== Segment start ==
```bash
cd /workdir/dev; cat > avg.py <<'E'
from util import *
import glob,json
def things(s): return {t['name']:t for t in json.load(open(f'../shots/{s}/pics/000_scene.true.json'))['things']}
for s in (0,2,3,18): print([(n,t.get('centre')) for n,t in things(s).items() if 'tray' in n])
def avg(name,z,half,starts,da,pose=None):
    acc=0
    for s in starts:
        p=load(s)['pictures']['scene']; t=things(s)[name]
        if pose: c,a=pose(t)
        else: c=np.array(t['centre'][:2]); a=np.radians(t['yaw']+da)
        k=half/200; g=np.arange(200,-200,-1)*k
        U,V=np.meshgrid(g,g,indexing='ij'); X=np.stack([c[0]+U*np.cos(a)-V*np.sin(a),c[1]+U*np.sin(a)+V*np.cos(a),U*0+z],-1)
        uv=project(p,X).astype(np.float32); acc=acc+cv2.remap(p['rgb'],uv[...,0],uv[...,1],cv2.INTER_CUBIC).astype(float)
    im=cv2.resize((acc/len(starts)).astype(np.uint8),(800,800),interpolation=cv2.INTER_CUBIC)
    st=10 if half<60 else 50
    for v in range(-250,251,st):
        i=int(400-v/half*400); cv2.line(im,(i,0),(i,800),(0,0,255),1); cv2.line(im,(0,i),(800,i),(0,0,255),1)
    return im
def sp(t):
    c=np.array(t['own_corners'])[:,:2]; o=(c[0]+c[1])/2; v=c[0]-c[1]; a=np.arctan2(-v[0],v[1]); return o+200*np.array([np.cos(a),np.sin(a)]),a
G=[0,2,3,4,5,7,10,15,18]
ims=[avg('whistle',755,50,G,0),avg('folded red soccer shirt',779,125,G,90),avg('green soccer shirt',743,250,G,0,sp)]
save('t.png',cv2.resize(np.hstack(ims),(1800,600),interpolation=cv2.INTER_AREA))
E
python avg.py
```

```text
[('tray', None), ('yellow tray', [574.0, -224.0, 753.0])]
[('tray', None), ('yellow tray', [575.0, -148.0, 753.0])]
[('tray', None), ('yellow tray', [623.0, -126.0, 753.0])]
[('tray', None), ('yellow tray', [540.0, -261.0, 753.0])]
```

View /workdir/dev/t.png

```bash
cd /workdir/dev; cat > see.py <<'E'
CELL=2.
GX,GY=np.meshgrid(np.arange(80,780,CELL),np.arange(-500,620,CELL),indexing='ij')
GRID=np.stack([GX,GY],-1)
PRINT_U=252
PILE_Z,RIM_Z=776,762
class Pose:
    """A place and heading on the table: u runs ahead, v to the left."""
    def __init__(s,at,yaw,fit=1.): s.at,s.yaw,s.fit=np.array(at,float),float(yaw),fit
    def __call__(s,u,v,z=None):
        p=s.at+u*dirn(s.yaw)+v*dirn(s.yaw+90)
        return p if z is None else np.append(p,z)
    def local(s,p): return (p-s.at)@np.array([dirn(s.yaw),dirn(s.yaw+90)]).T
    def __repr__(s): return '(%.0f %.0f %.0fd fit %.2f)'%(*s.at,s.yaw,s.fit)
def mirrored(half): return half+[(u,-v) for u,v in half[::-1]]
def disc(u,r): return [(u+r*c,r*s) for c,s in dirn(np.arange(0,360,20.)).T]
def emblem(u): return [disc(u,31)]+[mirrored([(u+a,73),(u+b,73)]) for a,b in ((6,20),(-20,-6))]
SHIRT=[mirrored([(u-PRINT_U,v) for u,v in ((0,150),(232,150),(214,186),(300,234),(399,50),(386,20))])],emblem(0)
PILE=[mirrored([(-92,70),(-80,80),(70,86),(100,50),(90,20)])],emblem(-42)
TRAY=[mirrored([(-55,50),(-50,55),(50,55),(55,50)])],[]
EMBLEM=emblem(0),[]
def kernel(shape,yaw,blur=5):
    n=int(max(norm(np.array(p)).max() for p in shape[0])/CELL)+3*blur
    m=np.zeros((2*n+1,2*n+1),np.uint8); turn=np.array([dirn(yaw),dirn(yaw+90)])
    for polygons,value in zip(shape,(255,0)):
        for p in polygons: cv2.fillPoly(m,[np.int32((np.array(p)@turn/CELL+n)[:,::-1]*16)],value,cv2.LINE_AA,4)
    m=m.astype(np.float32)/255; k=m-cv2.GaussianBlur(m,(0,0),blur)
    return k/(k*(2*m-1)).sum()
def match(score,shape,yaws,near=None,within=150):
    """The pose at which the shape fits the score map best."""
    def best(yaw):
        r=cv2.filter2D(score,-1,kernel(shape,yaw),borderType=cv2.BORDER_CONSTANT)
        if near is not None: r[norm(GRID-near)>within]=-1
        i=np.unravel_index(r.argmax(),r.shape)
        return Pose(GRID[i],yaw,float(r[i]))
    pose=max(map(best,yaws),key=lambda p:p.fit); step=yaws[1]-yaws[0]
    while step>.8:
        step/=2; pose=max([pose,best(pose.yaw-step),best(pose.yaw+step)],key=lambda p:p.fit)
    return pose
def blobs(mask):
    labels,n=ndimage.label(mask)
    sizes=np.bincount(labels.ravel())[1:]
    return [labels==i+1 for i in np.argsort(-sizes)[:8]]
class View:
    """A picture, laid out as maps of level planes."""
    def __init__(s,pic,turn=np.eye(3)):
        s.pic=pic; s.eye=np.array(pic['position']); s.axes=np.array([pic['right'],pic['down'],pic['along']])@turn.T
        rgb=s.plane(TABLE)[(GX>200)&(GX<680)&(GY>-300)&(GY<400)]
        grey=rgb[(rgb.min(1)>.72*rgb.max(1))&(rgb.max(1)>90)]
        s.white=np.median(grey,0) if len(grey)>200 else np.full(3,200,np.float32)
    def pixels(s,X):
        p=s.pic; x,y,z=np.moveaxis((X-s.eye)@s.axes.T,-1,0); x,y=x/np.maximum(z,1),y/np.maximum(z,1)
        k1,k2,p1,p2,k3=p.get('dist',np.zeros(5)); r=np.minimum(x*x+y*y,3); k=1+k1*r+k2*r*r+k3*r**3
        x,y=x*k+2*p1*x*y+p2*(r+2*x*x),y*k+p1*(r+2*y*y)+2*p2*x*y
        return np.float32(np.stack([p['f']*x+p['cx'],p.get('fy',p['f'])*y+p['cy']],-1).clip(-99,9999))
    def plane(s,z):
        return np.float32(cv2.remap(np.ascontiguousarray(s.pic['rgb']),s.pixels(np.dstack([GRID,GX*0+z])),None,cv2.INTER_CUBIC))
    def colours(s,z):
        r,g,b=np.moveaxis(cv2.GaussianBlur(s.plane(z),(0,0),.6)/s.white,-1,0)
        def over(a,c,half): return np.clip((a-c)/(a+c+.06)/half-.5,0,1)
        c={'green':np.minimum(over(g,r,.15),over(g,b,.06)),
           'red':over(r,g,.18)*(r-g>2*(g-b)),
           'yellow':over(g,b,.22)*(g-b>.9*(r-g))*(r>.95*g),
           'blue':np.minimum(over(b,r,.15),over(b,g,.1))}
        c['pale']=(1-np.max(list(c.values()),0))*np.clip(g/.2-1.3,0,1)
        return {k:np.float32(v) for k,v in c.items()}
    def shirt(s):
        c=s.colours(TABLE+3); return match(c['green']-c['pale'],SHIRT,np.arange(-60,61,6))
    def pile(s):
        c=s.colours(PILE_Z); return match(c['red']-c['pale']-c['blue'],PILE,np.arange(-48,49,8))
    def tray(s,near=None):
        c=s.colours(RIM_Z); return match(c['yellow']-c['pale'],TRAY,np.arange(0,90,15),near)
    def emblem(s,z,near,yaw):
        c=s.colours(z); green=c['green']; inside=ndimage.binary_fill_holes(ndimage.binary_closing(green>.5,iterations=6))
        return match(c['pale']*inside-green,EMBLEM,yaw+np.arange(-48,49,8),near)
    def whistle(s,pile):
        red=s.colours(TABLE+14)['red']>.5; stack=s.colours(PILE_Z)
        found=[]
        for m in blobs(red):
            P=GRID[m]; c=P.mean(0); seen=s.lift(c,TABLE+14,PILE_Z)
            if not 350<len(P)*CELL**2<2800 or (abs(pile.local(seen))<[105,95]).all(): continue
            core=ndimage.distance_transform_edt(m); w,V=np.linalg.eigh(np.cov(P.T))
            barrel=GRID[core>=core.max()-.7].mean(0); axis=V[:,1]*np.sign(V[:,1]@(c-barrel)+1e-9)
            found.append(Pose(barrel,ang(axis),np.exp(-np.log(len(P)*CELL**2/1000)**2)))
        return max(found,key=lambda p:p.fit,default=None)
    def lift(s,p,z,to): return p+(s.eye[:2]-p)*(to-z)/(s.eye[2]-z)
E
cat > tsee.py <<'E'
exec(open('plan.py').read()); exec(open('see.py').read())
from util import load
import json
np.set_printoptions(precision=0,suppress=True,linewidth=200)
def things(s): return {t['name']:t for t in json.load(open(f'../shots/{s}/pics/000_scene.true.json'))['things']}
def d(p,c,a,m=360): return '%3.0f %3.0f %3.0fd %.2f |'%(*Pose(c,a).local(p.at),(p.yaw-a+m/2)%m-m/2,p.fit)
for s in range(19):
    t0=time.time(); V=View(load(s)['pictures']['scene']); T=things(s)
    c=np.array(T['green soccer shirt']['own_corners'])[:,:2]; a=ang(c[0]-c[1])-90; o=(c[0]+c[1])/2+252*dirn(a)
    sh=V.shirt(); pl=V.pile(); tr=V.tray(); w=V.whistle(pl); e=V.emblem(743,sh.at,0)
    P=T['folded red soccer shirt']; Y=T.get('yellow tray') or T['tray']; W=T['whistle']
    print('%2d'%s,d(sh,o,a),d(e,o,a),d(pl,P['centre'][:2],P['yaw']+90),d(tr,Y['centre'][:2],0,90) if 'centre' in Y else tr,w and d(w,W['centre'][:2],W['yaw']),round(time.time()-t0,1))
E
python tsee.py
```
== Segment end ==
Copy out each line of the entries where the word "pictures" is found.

        p=load(s)['pictures']['scene']; t=things(s)[name]
    t0=time.time(); V=View(load(s)['pictures']['scene']); T=things(s)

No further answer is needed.